Daniel Roos, who delivered last year’s Miller lecture, introduced Champy. Roos, Japan Steel Industry Professor of Engineering Systems and Civil and Environmental Engineering and founding director of MIT’s Engineering Systems Division, noted that during Miller’s tenure, he not only revolutionized the department, but the CE profession itself.

Miller’s aggressive use information technologies to address engineering problems, coupled with systems thinking and interdisciplinary collaboration, “resulted in the golden age of CE at MIT,” said Roos.

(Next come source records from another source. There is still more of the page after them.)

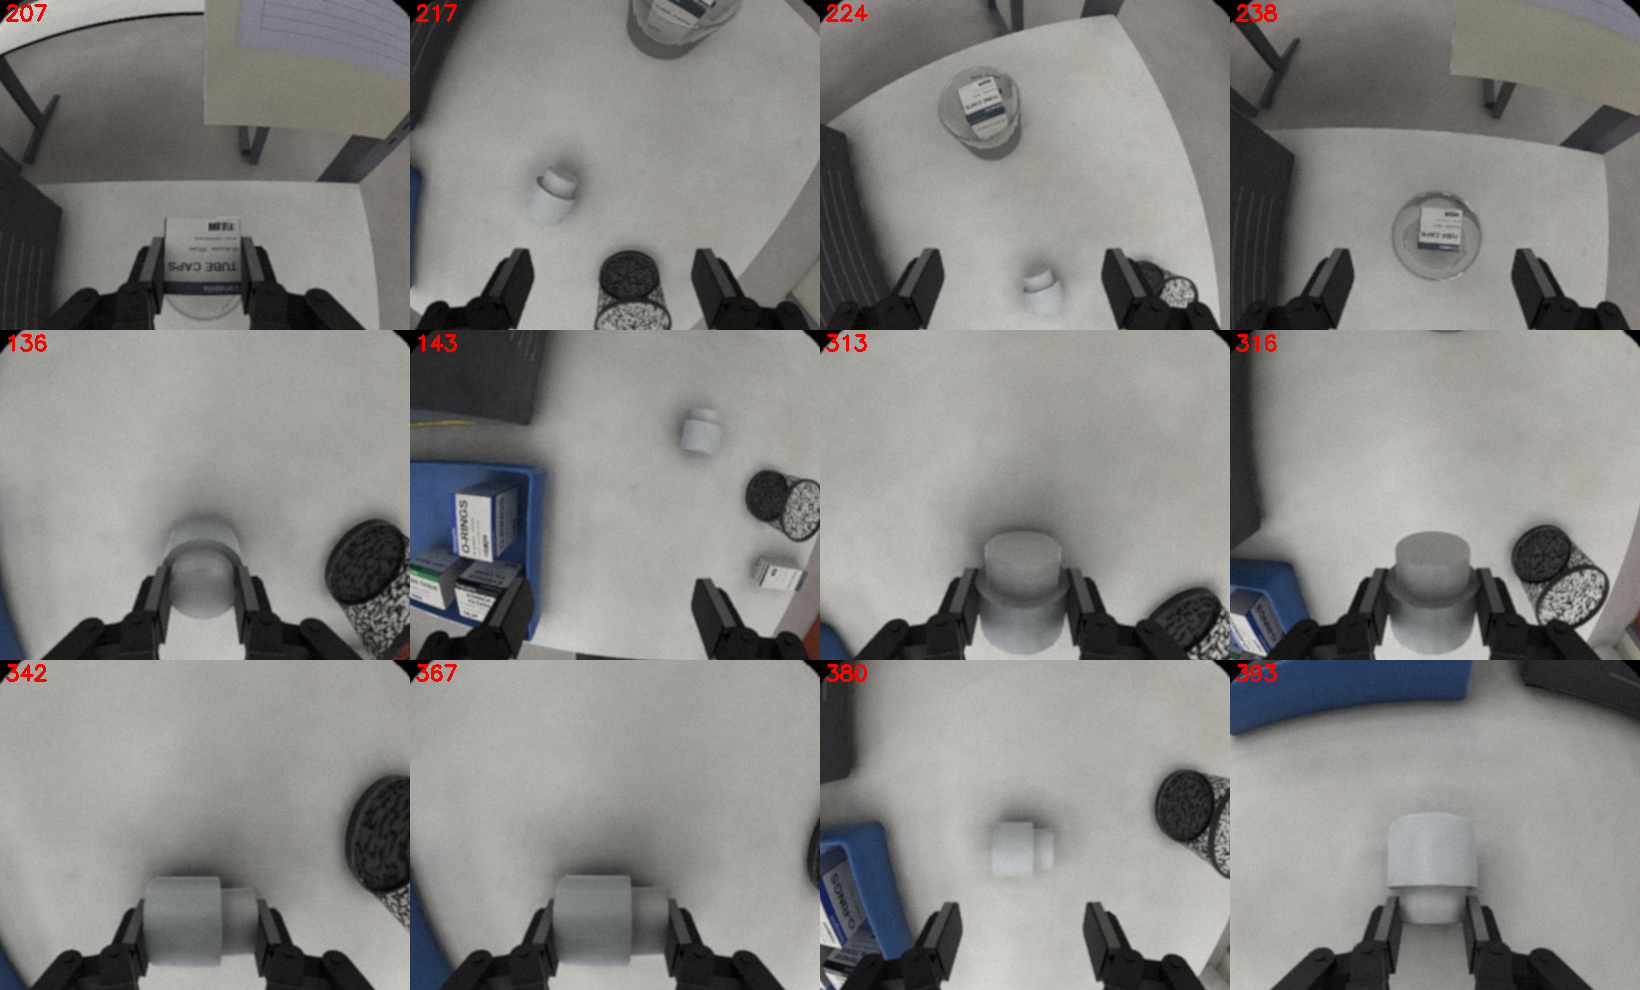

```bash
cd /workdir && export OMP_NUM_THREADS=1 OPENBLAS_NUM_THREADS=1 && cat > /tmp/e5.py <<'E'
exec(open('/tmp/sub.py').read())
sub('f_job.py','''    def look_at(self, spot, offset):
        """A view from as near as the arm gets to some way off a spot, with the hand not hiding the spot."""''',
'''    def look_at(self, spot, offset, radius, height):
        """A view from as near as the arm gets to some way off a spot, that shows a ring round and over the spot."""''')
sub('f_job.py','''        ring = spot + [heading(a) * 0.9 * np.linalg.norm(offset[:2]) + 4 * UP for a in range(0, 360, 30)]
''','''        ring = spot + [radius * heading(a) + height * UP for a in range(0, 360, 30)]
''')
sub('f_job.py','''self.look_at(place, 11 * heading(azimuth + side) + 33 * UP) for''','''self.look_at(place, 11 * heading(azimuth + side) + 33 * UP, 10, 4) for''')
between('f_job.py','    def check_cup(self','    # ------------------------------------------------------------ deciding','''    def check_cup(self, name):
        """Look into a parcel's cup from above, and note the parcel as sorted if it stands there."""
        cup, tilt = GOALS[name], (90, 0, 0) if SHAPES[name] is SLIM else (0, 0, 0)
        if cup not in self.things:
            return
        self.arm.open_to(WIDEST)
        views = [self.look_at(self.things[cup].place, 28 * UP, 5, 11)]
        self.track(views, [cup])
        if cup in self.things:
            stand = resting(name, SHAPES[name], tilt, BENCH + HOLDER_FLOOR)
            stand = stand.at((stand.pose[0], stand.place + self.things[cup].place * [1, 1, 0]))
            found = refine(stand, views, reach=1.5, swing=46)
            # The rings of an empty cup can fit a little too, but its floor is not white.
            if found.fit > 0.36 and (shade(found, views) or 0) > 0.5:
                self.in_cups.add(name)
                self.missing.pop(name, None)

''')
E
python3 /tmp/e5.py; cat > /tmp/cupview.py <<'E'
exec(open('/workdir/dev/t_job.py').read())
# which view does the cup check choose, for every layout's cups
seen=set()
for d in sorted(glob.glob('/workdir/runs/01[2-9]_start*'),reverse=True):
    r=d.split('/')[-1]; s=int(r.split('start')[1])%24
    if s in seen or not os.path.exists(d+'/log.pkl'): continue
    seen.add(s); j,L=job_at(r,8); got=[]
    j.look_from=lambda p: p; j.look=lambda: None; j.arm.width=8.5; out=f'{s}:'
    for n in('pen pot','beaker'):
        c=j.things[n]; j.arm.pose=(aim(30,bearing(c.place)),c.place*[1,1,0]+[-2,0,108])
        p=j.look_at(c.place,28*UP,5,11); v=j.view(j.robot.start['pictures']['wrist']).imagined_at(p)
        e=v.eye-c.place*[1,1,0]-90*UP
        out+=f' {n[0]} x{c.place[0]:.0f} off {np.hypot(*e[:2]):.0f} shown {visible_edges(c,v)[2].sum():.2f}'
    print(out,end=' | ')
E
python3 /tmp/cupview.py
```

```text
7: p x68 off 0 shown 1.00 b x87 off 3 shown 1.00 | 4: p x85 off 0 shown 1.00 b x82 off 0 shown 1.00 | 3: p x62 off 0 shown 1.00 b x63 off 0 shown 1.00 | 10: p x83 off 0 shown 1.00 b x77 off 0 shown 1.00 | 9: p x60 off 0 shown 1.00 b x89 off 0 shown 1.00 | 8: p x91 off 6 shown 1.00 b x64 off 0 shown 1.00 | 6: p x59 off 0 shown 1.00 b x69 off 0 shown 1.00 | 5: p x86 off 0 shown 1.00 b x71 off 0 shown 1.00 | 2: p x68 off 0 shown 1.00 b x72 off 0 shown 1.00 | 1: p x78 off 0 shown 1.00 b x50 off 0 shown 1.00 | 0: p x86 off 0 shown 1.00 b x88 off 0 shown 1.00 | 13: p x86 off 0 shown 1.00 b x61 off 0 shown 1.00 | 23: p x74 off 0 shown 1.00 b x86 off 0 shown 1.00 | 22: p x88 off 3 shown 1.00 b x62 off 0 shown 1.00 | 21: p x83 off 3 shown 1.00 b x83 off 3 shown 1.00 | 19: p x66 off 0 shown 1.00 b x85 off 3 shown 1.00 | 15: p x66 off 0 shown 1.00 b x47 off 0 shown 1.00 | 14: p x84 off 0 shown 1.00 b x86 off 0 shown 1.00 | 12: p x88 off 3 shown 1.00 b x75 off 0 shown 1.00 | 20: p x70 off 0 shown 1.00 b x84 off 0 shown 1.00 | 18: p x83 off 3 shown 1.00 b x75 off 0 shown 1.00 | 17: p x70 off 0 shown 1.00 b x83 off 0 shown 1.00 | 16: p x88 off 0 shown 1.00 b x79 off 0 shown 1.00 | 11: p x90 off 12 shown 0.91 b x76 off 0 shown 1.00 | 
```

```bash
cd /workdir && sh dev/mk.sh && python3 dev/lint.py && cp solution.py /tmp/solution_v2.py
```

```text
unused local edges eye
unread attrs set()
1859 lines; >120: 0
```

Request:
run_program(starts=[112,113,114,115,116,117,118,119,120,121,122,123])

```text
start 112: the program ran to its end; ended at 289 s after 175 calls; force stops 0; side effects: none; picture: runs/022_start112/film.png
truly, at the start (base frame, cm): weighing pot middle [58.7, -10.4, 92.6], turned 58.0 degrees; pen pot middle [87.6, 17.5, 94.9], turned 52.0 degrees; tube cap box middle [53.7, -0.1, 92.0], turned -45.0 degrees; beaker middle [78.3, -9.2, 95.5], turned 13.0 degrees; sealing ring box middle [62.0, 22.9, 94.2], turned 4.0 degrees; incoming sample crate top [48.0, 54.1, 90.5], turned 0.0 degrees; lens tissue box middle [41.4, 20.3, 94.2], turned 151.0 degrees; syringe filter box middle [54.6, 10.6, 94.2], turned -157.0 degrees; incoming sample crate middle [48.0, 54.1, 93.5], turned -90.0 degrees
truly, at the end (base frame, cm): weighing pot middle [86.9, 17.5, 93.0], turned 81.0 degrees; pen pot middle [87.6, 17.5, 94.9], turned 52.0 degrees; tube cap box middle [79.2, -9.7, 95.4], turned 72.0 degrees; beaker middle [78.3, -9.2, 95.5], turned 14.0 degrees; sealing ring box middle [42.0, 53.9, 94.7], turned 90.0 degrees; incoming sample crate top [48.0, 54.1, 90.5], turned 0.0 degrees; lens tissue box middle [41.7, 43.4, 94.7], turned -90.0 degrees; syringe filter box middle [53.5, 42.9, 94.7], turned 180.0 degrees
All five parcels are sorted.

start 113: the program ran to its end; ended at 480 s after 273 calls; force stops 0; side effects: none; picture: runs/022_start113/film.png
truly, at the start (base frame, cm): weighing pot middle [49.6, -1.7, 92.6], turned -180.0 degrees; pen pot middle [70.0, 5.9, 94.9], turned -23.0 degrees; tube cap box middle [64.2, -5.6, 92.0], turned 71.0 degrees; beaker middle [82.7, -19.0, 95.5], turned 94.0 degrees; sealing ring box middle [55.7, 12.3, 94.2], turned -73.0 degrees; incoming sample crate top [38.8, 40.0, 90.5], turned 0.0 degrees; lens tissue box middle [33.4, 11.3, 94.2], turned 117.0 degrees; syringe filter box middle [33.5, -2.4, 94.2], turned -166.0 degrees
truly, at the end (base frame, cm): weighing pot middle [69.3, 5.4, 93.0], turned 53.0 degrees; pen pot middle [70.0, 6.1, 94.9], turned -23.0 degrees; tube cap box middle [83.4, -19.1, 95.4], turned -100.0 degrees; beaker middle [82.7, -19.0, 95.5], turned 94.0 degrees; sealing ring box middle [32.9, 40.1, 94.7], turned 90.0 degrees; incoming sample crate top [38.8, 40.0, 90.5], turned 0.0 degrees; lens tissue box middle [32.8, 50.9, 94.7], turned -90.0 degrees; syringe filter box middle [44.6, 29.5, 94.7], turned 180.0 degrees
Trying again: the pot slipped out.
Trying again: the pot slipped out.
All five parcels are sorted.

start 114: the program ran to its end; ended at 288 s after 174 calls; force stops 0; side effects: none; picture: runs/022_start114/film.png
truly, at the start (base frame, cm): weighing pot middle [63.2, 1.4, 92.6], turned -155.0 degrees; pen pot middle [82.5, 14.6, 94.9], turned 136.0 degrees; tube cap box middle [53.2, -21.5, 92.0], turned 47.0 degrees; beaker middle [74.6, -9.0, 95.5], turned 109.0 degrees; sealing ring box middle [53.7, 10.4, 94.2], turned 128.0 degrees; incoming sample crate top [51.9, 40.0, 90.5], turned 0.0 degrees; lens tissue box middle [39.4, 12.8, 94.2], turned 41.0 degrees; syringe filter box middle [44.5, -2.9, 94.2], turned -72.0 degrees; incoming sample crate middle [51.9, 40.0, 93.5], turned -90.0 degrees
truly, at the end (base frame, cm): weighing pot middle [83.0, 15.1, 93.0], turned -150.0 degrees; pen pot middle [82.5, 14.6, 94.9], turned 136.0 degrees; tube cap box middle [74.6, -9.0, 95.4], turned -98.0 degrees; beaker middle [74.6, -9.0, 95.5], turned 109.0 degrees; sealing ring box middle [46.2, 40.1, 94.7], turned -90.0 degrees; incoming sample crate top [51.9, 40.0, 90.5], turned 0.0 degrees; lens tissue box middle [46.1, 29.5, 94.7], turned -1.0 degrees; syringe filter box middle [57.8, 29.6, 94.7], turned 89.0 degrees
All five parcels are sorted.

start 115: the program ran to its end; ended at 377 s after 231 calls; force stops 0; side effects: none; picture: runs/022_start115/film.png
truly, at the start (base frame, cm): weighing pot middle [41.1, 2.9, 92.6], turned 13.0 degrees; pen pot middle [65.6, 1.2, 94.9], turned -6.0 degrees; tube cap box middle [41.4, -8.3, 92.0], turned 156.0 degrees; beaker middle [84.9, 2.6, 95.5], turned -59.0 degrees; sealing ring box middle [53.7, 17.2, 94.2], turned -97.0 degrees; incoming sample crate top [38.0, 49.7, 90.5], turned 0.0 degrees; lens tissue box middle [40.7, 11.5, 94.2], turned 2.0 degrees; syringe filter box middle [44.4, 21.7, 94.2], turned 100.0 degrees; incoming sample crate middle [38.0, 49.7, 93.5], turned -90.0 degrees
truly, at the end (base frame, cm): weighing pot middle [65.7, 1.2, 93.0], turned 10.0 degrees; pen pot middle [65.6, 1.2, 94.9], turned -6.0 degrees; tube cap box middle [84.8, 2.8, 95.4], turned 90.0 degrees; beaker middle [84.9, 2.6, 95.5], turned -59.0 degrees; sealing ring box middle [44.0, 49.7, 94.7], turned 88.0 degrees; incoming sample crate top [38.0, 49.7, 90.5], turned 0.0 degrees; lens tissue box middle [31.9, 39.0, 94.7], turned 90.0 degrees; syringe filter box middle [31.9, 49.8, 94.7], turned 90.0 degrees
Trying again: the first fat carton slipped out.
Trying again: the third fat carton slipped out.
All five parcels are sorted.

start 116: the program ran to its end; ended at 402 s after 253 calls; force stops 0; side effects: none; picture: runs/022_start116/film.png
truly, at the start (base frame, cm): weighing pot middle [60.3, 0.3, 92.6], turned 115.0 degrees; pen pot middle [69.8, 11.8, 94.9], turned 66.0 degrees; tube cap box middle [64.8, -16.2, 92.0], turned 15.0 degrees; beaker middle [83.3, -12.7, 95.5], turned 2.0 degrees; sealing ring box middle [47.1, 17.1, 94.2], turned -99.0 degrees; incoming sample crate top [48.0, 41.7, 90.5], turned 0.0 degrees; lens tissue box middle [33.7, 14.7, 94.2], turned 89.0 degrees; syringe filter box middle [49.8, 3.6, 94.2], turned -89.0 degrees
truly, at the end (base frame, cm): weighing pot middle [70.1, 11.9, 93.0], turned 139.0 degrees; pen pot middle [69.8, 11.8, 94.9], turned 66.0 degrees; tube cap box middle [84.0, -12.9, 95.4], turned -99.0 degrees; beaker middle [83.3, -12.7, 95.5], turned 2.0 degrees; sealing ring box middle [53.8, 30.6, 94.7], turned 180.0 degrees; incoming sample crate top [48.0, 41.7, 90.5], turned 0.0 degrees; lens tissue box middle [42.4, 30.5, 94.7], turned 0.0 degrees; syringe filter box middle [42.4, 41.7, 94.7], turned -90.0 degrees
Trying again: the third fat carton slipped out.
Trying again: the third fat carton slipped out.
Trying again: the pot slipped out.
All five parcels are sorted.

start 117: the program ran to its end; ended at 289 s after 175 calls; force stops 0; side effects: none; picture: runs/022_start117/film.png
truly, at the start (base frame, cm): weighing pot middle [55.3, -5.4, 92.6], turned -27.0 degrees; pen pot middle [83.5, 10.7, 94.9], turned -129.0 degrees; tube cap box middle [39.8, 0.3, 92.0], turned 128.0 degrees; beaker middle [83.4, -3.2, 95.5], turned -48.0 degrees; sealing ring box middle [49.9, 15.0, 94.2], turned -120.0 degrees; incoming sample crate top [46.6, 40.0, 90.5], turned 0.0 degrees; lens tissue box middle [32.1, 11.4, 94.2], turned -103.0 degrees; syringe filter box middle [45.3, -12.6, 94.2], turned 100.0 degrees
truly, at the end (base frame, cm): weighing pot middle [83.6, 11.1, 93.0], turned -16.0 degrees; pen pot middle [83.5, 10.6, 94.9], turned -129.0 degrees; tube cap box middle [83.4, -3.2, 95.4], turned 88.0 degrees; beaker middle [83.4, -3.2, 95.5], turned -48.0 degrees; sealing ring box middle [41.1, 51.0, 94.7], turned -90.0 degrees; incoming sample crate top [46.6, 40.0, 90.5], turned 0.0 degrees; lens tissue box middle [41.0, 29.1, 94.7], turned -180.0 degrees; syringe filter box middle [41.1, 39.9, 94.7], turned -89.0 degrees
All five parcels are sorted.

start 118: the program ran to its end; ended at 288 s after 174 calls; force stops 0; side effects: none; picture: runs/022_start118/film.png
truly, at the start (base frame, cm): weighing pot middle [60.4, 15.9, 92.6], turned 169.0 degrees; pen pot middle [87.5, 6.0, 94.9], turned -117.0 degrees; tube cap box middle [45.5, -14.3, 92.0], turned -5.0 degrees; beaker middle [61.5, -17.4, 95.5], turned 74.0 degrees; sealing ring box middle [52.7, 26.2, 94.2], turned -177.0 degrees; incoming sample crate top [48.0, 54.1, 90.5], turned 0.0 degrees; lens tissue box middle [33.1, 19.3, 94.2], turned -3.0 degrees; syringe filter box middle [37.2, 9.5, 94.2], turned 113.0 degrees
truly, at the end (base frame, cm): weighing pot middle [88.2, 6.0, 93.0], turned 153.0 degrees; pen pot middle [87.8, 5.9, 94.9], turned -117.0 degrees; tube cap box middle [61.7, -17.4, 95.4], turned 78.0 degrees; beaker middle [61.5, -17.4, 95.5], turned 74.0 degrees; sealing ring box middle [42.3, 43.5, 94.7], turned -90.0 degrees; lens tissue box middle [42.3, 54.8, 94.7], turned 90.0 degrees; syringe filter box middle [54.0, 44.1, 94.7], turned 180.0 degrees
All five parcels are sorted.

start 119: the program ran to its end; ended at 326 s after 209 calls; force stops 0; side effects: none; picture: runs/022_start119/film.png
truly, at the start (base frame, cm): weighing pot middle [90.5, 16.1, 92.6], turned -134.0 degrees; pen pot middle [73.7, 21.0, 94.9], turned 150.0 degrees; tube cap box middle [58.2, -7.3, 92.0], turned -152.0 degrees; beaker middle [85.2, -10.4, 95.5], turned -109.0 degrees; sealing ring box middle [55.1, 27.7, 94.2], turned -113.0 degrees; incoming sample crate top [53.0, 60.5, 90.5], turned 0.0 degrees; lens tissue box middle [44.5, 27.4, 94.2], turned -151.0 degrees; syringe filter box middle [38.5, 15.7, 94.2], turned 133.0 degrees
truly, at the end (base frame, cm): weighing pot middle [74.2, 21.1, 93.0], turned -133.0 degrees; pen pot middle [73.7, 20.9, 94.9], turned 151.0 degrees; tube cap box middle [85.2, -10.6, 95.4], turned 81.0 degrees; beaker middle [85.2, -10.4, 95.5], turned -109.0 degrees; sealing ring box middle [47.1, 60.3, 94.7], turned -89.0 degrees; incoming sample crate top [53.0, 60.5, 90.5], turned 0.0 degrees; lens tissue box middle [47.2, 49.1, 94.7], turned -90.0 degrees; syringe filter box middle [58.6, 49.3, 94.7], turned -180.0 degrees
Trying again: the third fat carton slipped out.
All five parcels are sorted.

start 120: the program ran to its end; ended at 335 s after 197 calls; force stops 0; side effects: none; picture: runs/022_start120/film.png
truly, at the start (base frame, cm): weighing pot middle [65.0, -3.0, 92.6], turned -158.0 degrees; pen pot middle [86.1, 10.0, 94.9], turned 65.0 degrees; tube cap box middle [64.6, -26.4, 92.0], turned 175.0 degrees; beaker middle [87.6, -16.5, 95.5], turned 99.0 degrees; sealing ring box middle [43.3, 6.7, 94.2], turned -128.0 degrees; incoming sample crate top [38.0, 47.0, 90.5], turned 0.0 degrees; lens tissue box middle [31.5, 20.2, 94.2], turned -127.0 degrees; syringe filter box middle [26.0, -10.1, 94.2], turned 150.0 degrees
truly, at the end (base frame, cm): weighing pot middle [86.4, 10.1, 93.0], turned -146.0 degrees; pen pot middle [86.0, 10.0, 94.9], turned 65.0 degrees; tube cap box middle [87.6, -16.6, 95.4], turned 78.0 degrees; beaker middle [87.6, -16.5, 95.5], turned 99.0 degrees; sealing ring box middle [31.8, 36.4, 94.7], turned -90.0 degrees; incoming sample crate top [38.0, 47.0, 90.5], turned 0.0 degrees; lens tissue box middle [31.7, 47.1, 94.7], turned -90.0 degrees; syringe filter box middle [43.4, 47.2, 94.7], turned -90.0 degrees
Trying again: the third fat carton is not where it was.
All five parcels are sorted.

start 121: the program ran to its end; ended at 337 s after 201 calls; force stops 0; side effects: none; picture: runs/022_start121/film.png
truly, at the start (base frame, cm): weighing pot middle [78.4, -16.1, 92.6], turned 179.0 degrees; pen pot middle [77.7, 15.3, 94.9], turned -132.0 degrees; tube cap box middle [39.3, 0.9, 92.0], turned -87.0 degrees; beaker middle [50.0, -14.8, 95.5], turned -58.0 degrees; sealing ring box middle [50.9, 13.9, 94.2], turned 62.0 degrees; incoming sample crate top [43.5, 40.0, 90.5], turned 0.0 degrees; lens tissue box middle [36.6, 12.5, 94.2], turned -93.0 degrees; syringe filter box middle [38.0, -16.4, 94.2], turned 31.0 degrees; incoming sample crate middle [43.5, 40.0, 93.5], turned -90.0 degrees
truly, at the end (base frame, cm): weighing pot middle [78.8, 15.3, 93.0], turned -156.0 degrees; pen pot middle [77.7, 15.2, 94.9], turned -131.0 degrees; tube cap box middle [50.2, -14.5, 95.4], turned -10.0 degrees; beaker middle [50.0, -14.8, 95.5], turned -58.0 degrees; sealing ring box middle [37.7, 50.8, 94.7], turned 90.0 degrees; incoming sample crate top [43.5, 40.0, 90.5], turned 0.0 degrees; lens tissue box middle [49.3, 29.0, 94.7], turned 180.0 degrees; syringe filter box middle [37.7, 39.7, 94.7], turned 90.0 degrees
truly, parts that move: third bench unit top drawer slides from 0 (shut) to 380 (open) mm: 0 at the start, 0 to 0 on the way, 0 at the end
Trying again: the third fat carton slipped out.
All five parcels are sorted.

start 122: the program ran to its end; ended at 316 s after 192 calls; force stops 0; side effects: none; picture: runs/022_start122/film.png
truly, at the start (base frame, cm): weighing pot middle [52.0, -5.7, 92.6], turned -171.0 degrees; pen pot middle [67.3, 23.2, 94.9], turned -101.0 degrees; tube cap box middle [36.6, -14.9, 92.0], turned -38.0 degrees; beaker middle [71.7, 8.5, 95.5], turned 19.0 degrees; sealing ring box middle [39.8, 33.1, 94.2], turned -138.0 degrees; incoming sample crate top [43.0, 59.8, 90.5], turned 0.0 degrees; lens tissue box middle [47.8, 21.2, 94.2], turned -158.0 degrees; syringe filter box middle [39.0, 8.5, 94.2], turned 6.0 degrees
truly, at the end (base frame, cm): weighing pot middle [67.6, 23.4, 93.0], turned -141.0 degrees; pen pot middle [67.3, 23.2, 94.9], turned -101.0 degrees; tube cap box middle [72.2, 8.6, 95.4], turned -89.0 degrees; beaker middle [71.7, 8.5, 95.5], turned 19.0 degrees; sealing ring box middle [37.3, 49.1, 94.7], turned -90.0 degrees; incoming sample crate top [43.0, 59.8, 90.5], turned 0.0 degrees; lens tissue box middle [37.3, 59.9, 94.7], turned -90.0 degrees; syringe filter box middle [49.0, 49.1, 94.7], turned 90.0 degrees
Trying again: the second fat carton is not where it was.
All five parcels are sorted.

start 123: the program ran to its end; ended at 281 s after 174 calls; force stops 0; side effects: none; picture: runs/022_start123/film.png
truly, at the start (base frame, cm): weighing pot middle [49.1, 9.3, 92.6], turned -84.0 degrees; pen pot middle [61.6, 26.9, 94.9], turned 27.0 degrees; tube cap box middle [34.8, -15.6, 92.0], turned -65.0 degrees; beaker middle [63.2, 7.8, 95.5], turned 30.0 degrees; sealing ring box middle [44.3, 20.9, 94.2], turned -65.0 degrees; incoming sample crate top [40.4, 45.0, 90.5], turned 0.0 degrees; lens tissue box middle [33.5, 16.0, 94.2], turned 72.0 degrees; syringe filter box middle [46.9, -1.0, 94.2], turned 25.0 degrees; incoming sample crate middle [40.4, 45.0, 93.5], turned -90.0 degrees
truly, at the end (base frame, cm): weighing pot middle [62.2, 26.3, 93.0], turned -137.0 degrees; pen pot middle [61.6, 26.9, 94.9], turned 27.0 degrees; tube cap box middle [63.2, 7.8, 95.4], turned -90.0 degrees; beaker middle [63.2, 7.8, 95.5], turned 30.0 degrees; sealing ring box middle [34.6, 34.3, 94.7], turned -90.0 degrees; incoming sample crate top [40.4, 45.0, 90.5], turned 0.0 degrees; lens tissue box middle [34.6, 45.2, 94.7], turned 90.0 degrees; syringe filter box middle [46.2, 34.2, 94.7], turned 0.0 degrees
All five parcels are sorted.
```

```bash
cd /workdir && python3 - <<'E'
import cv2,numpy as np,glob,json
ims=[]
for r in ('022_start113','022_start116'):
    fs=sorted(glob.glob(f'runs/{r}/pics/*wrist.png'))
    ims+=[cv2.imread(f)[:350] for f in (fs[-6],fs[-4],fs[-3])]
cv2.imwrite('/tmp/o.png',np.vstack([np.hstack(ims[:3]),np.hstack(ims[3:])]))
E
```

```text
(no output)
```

Champy, an MIT alumnus who holds bachelor’s and a master’s degrees in CE and was Miller’s teaching assistant, and who lead the search for MIT’s new president, suggested that recent advances in science demand that MIT faculty must re-examine engineering with the same boldness of Miller’s vision. “The problems and opportunities in which MIT is engaged today demand an increased level of inter-departmental collaboration, and raise questions about the content of disciplines and increased collaboration among departments’ and schools,” he said.

Despite receiving two CE degrees from MIT, Champy never practiced as an engineer. “I am a re-engineer -- I skipped engineering entirely,” joked the co-author of the best-seller Re-engineering the Corporation and author of best-seller Reengineering Management.

Nevertheless, Champy said that his work as a management consultant repeatedly demonstrates the need for MIT to re-examine the content of engineering disciplines and integrate broader skills and attributes.

Champy characterized MIT’s School of Engineering as a great institution, but one facing increased competition for students, faculty, research funding, philanthropy and share-of-mind. A focus on sustaining that greatness and becoming even stronger is critical.

Remaining a “meritocracy” is a core value of the Institute. He noted “…MIT’s work drives industries and markets” and suggested that “an engineering curriculum must have disciplines that develop our students’ deep understanding of organizational behavior and the skills to deal with and within flawed organizations—and maybe fix them”

Champy seemed doubtful about whether the traditional four-year undergraduate engineering program is sufficient. He called for MIT to balance the usual and the practical with the exceptional and the confounding. “Consider creating an undergraduate core engineering program that will be taught across all engineering departments and examine whether this should be done in a five year program.”

Champy closed by speculating that Charlie Miller, were he here today, would say this is all very interesting but “what are you going to do tomorrow?”